Erst ab 1798, nachdem Köln von Truppen des revolutionären Frankreichs besetzt worden war, erhielten Juden wieder das Recht zur Niederlassung. Eine allmähliche Zuwanderung vor allem aus der näheren Umgebung setzte ein, und bereits 1801 konnte eine jüdische Kultusgemeinde gegründet werden.Köln 1933, markiert sind jüdische Einrichtungen.
Im Laufe des 19. Jahrhunderts wuchs die jüdische Bevölkerung von 150 Personen im Jahre 1815 auf 1.300 um 1850 und auf 8.000 um 1895. Vor 1933 wohnten in Köln 20.000 Juden.
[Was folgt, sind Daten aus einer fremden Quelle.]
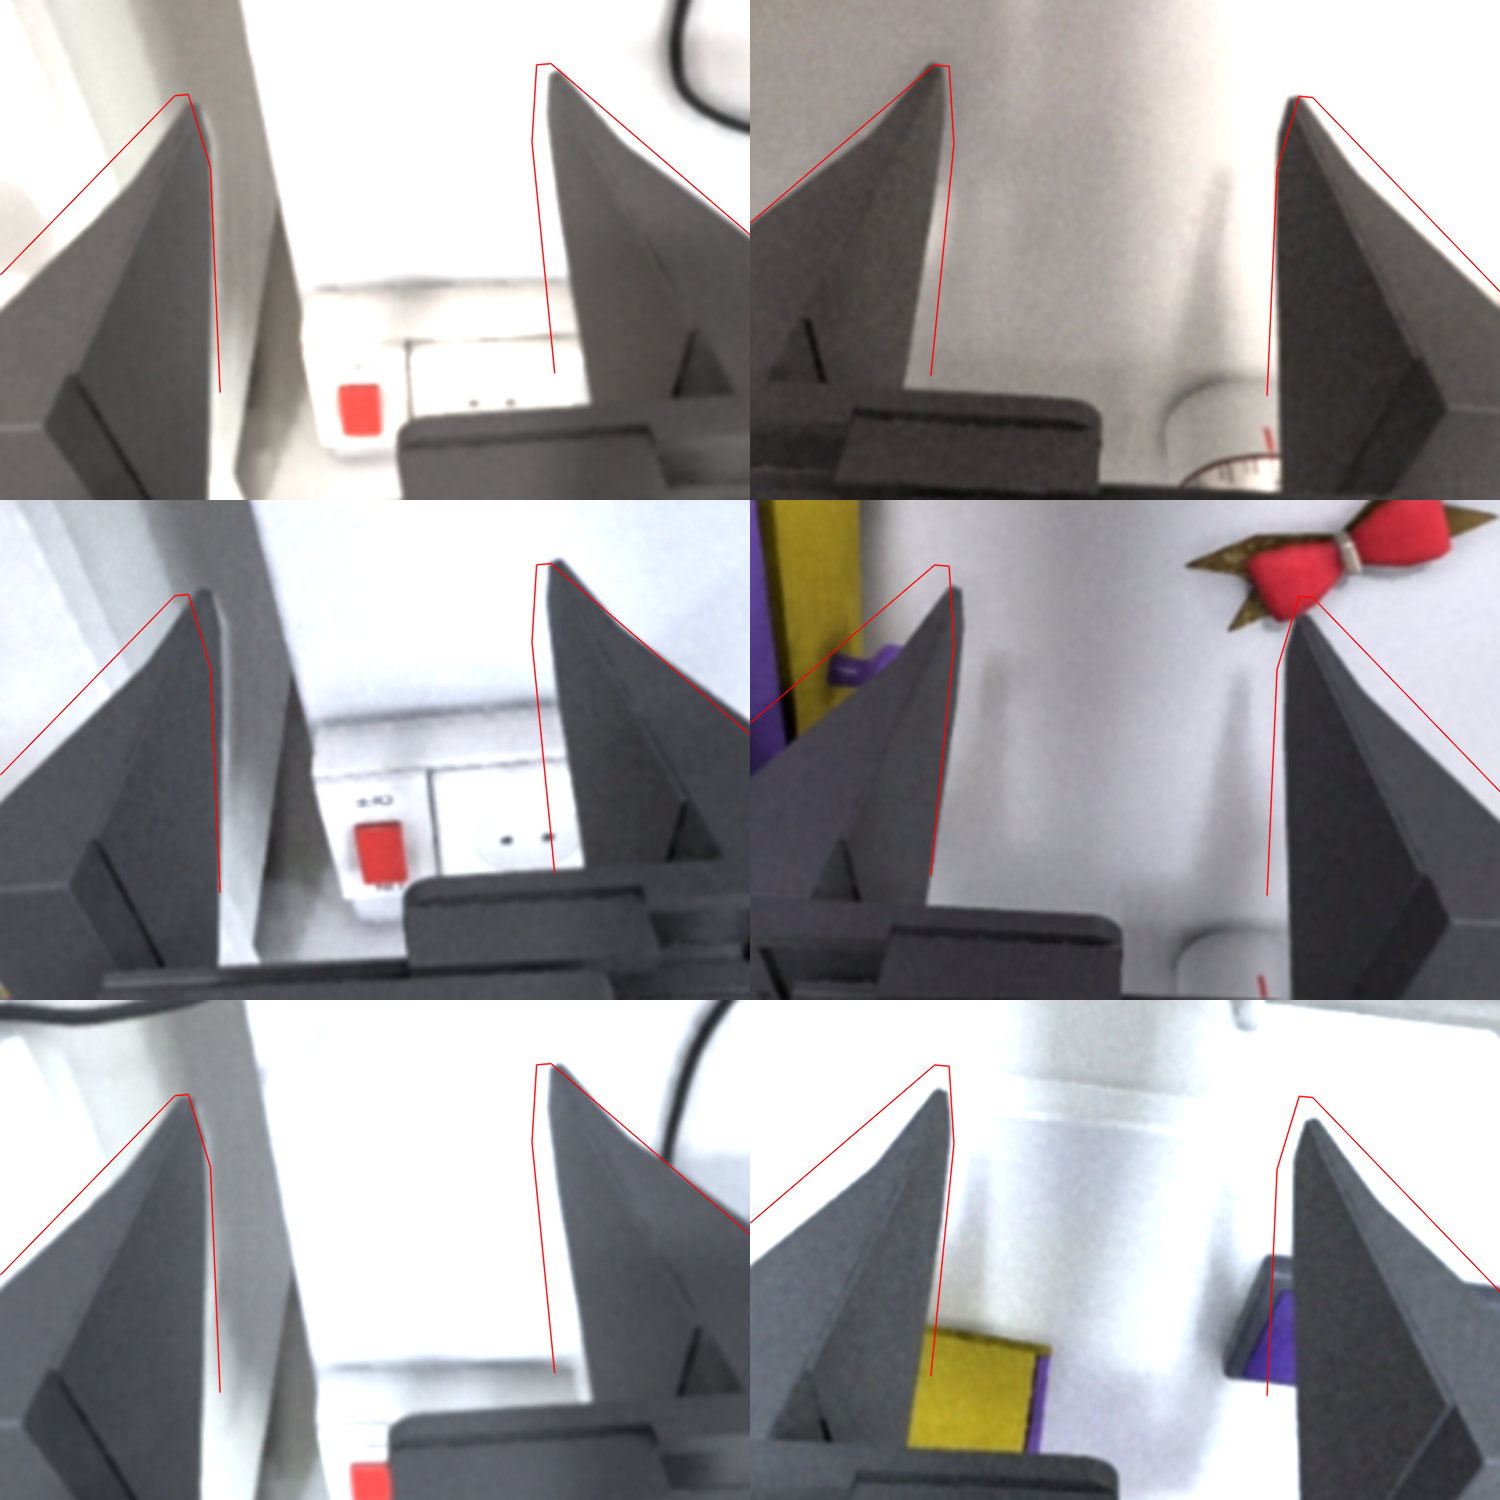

Im 19. und 20. Jahrhundert entstanden mehrere Synagogen – unter anderem 1899 die große Synagoge in der Roonstraße – , eine jüdische Volksschule und mehrere religiöse, karitative und gesellige Vereine.
Während der Pogromnacht am 9. November 1938 zerstörten die Nazis Synagogen, ungezählte jüdische Wohnungen und Geschäfte. Während der Schoah wurden mehr als 11000 Kölner Juden von den Nazis ermordet, den restlichen gelang es, in andere Länder zu fliehen.
Eine kleine Gruppe Überlebender gründete 1945 eine neue jüdische Gemeinde. Am 20. September 1959 wurde die wiederaufgebaute Synagoge in der Roonstraße eingeweiht.
Der Zuzug von Juden aus der ehemaligen Sowjetunion hat das Gesicht der Gemeinde verändert, die Bedürfnisse sind gewachsen. 1999 wurde daher der Aufbau des Wohlfahrtzentrums in der Ottostraße im Kölner Stadtteil Ehrenfeld beschlossen. Mit der Rückkehr in das alte „Israelitische Asyl“ konnte die Gemeinde an eine gewaltsam unterbrochene Traditionslinie anknüpfen. Im November 2003 begann der Umzug in die zum großen Teil denkmalgeschützten Gebäude: Nach umfangreichen Um- und Neubauten bezog das Elternheim seine neuen Räume. Es folgten die Sozialabteilung, die Verwaltung, die Lauder-Morijah-Grundschule und die Franz-Herschtritt-Kindertagesstätte.
Einen besonderen Höhepunkt erlebte die Synagogen-Gemeinde am 19. August 2005:
Auf Einladung der Gemeinde besuchte Papst Benedikt XVI. im Rahmen des katholischen Weltjugendtages die Synagoge in der Roonstraße. Der Festakt fand weltweit große Beachtung: Es war der erste Synagogenbesuch eines Papstes in Deutschland.
2007 konnte anlässlich der Gedenkfeier zur Reichspogromnacht am 9. November eine ganz besondere Torarolle in die Synagoge Roonstraße eingebracht werden: Sie stammte aus der am 9. November 1938 zerstörten Kölner Synagoge in der Glockengasse. Der katholische Geistliche Prälat Gustav Meinertz rettete die Torarolle aus dem brennenden Gebäude und gab sie kurz nach Kriegsende der Gemeinde zurück. Wegen ihrer Beschädigungen durfte sie im Gottesdienst jedoch nicht mehr verwendet werden. 2007 schließlich konnte die Tora durch die großzügige Unterstützung des Kölner Erzbischofs Joachim Kardinal Meisner in Jerusalem restauriert werden.